COVID-19 school children queensland
(Image: AAP/Dan Peled)

The next few weeks mark the beginning of the third year since COVID shifted from being a term we needed to google to being a word that’s part of virtually every conversation.

The emergency phase moved to the reactive phase (i.e. developing a vaccine) to the blame phase. And now, as every chief health officer explains, we’re in the coping phase.

COVID is still primarily a health crisis and the medical warnings make it clear it’s a long time until we’ll be seeing it in the rear-view mirror. But what we are seeing is a daily disruption that extends well beyond illness to our mental and financial well-being.

Talk about disruption used to revolve around how technology was upending our lives. But digital disruption compounded by the disruption wrought by COVID takes this to a whole new level.

What’s to be done?

The best response to disruption is to adapt by disrupting ourselves. As year three begins, I wonder if we have disrupted ourselves enough or just sought to put bandaids over the flesh wounds carved by each new twist in the COVID saga. 

How can we try harder?

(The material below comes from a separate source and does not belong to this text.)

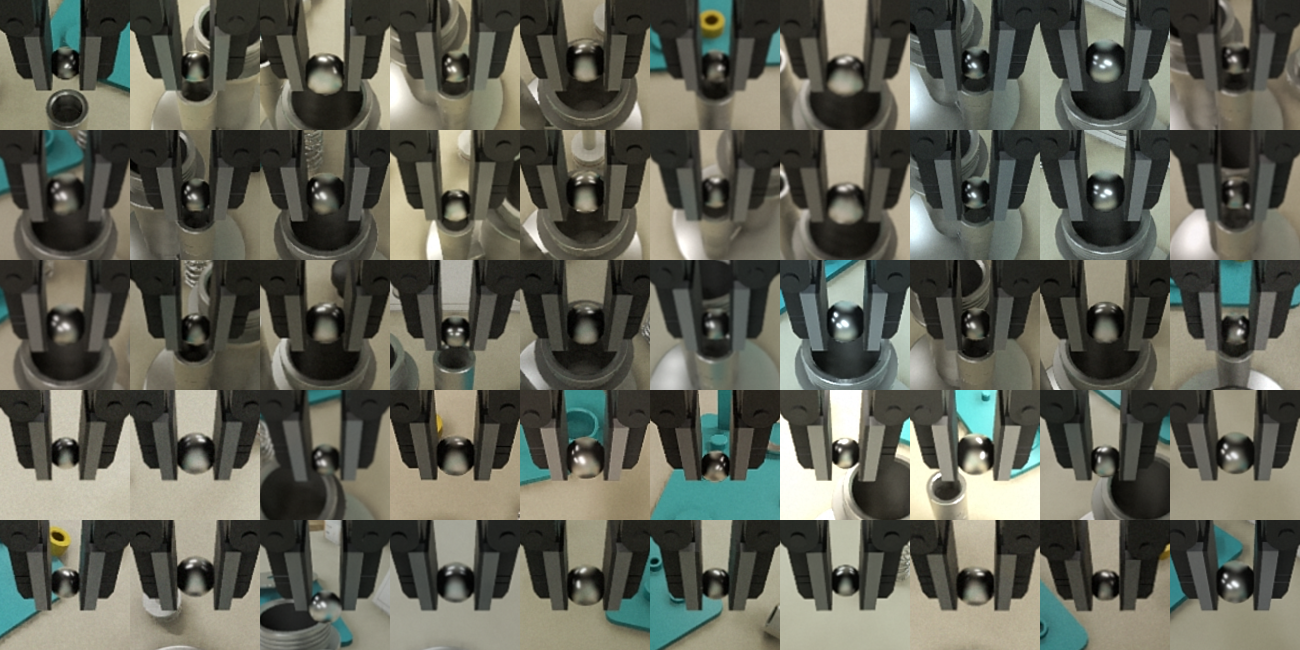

How can we do better than just cope? Here are a few ideas:

Education

We know school will again be disrupted for most of the year as teachers are forced to stay home after either contracting or being exposed to COVID.

Even if they can come to school, they will be teaching a different cohort of pupils each day as up to half of any given class will also be forced to stay home. This might have worked in 2020, but cannot continue (particularly in Melbourne where students have already been to hell and back).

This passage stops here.